La arena del desierto susurraba al viento. Donde el cielo se fundía con la tierra, donde el sol se desvanecía lentamente en el púrpura del atardecer, y cada aliento quemaba los pulmones, se alzaba un palacio, como nacido de la leyenda misma. Sus blancas paredes brillaban bajo el sol, y sus cúpulas de lapislázuli reflejaban el firmamento, un recordatorio silencioso: incluso la belleza puede ser una prisión.
Este era el palacio del jeque Kamal ibn Rashid, señor de una tierra donde la arena era más preciosa que el oro. La gente pronunciaba su nombre con reverencia y temor: él era quien subyugaba los elementos, construía ciudades en el desierto y levantaba imperios del olvido. Su poder no conocía límites, su fortuna era legendaria. Pero quienes veían su mirada sabían: ni el oro ni el poder lo habían salvado de la soledad.

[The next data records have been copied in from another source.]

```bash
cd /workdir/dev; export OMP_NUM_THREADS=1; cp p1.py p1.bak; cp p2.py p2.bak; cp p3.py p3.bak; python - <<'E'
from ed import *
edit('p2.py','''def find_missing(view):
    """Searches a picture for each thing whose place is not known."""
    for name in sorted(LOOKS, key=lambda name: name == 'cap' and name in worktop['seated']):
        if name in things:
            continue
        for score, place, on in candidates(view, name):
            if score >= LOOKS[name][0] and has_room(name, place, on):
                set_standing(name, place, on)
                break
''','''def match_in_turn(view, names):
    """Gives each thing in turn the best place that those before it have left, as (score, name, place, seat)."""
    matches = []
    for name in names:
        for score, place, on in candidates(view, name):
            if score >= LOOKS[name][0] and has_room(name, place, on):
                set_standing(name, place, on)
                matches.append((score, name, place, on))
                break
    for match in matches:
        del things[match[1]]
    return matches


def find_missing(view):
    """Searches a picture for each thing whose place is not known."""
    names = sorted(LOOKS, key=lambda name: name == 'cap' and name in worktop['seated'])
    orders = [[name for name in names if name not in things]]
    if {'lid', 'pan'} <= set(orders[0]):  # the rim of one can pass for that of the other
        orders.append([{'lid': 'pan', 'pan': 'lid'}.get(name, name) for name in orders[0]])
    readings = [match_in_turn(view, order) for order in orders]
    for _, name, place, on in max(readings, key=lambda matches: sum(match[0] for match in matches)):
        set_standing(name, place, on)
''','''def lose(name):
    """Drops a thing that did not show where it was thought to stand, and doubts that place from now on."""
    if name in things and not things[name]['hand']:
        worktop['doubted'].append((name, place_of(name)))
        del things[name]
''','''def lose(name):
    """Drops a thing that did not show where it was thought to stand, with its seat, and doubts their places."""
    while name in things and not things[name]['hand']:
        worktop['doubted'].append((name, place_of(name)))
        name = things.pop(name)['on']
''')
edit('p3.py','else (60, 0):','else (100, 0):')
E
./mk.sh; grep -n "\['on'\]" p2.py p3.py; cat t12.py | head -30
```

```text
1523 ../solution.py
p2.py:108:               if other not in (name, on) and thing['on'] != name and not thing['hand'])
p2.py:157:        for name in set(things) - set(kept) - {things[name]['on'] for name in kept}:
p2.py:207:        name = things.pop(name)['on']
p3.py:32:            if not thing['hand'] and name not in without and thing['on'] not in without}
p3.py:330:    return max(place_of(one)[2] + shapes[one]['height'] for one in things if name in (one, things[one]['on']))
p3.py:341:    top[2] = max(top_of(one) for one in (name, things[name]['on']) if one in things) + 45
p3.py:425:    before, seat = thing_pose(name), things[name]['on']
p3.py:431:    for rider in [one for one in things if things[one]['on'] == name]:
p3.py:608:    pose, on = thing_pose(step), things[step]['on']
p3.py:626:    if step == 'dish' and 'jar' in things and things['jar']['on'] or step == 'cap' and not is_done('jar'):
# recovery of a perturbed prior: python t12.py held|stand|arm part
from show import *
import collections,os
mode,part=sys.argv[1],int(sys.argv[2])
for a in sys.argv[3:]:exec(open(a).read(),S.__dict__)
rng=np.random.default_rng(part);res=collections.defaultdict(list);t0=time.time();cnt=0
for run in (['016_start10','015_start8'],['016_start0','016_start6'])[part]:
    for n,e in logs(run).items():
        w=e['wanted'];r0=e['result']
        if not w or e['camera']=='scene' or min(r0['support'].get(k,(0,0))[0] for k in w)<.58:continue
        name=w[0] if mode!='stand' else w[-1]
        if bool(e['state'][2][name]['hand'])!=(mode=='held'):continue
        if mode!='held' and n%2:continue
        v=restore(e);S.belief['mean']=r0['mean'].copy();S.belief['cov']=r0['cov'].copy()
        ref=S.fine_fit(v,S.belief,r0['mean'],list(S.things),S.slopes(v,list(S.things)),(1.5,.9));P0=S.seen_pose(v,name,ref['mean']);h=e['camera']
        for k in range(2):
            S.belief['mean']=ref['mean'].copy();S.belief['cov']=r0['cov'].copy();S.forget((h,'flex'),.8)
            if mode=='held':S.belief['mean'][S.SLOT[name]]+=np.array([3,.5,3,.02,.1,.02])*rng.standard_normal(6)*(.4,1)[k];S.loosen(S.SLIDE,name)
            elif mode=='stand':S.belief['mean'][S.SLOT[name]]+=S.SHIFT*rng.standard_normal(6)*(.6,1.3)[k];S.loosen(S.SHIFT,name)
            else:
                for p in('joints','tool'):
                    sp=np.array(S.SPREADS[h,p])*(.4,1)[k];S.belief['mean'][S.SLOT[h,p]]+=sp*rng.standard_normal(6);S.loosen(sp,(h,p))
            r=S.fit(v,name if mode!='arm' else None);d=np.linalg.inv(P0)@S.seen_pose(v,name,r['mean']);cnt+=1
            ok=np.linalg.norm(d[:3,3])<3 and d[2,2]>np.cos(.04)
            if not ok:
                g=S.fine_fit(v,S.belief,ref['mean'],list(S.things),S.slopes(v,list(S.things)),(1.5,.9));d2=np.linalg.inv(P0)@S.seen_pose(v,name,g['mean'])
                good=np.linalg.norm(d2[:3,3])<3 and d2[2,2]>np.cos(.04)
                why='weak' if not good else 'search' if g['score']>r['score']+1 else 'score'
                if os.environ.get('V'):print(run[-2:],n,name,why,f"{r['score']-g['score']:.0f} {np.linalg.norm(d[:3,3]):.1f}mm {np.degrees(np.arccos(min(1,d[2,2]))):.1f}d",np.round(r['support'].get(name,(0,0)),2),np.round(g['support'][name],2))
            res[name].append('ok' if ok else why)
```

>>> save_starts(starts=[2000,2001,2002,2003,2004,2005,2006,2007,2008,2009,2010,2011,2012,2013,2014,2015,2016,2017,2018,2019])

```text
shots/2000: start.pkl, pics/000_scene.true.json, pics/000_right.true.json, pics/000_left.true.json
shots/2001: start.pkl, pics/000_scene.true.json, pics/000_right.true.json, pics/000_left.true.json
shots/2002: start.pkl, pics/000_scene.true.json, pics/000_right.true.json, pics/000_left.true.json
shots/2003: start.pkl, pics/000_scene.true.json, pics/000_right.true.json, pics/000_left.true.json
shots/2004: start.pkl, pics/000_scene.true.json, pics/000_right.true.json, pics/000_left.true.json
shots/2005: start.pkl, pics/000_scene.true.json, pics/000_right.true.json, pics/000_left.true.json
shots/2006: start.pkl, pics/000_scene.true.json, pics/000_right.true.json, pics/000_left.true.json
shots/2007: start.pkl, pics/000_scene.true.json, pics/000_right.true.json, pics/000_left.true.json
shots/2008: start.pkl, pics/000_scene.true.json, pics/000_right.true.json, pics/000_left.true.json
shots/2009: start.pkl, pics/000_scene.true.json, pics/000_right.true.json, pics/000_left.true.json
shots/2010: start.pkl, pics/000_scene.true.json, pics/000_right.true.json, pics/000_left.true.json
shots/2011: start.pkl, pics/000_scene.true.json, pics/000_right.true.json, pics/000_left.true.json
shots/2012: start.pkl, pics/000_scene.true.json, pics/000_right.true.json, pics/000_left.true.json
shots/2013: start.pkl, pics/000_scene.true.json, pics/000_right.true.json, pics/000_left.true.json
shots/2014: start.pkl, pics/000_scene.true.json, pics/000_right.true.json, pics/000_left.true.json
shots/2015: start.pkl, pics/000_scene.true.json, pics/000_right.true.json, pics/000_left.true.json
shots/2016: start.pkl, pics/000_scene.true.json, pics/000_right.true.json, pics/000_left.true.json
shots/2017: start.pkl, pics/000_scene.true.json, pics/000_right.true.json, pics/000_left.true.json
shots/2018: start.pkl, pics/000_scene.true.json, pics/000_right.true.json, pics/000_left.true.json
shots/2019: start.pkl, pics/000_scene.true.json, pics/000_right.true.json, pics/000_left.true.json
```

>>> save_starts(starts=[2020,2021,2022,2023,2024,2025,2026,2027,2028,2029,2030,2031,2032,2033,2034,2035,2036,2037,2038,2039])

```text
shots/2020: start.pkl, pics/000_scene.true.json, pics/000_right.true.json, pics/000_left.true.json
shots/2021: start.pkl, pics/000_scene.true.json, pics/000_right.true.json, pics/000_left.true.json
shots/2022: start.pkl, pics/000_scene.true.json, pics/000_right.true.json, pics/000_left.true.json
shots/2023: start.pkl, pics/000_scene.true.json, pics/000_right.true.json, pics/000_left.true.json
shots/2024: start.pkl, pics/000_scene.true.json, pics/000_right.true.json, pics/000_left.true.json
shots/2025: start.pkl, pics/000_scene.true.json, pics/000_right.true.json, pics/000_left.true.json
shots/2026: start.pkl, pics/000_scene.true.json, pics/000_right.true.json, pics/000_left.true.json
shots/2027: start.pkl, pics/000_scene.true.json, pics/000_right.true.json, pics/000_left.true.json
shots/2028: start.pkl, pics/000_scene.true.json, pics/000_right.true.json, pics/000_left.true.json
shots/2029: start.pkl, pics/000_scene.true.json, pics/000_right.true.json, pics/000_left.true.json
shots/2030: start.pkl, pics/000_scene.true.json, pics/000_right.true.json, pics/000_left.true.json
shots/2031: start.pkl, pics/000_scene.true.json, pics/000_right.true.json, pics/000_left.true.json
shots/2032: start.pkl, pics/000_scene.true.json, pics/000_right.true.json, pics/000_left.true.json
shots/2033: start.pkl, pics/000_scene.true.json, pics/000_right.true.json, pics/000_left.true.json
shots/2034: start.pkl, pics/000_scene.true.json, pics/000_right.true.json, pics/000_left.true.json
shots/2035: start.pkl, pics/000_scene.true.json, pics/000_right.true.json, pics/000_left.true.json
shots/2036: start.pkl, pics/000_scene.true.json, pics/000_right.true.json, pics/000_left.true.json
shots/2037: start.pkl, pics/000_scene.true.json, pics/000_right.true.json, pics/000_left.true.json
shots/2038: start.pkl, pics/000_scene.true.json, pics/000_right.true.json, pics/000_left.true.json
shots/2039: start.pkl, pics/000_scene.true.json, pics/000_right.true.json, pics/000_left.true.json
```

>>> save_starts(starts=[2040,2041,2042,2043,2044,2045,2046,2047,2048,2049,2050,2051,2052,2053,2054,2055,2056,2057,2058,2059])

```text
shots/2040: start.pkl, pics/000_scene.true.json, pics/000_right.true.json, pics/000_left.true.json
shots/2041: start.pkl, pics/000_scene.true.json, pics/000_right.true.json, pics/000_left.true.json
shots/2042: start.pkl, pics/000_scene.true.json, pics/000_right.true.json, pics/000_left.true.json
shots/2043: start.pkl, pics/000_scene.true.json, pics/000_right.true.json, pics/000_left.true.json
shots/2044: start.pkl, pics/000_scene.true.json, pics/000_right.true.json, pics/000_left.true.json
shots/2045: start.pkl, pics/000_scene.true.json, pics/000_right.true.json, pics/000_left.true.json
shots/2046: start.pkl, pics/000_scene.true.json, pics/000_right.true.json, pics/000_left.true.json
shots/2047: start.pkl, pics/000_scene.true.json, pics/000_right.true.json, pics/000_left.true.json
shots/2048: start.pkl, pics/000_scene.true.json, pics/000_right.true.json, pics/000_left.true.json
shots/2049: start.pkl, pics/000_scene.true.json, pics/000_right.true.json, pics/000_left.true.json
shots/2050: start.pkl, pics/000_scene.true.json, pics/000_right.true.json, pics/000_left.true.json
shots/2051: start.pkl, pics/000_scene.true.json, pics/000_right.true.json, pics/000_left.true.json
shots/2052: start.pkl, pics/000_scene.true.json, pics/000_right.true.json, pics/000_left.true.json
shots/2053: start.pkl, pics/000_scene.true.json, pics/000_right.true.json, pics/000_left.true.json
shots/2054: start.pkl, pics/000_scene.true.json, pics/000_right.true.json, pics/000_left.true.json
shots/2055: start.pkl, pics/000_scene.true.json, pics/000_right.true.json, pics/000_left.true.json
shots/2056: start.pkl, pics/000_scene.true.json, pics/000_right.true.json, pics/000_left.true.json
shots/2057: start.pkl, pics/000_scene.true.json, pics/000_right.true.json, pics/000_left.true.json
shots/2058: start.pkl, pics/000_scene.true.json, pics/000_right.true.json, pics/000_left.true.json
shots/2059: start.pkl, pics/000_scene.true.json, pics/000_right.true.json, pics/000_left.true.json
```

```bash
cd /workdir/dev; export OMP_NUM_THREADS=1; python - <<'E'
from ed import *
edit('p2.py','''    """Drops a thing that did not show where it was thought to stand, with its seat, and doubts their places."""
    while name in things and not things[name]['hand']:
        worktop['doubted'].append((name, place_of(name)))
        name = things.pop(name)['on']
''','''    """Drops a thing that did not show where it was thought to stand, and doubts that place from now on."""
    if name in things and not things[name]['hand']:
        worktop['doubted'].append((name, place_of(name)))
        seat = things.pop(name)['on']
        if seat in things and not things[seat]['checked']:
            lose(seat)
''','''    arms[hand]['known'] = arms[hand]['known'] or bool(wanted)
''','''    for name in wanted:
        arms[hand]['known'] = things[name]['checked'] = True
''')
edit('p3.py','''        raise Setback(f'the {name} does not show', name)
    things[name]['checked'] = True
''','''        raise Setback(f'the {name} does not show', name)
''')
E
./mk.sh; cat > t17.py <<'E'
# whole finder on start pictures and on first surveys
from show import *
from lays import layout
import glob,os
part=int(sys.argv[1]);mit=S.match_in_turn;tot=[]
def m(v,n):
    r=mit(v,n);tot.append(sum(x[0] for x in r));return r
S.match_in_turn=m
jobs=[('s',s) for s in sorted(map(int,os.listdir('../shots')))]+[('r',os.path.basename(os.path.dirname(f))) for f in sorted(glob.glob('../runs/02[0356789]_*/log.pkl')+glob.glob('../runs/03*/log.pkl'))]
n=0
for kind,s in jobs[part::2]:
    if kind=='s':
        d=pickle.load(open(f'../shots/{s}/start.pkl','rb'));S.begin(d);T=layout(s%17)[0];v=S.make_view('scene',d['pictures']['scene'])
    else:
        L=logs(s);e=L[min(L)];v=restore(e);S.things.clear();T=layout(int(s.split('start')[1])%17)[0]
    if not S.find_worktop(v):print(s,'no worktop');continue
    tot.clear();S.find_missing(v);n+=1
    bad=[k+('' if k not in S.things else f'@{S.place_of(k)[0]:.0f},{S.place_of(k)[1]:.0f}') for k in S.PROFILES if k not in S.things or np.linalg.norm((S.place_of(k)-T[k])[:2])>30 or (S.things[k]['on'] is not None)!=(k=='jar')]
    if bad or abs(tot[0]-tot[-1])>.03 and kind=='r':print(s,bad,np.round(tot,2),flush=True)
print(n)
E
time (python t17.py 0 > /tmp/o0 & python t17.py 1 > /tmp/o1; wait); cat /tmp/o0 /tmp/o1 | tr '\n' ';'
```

Hacía tiempo que había perdido la fe en los sentimientos humanos. El amor para él era una palabra negociada. Las mujeres que entraban en su vida solo dejaban una huella de fría precisión en su corazón. Los amigos no eran más que la sombra de la traición. Incluso la familia, tras una máscara de devoción, afilaba las dagas de la envidia. Kamal vivía entre mármol y seda, pero cada noche, al contemplar las luces del desierto, no sentía grandeza, sino vacío.
Y al mismo tiempo, muy al norte, donde la lluvia lavaba la pintura de los tejados y las colinas se envolvían en niebla, vivía una muchacha cuyo nombre no se pronunciaba con admiración. Eliana Winter: «la hija desafortunada», como murmuraban a sus espaldas. En una familia donde cada sonrisa era parte de una farsa, parecía demasiado real, demasiado viva, para ser aceptada.
Su hermana menor, Ariadne, era el orgullo de su madre: grácil, delicada, como una figurita de porcelana. Pero Eliana era un fuego contenido en un cuerpo frágil. Cabello color miel añeja, cejas pobladas, ojos que reflejaban una fuerza impropia de una muchacha de su condición. Su madre, Isabella, otrora una figura destacada en la sociedad, ahora se aferraba al pasado: a los títulos, a las buenas maneras, a la ilusión de una riqueza que jamás existió.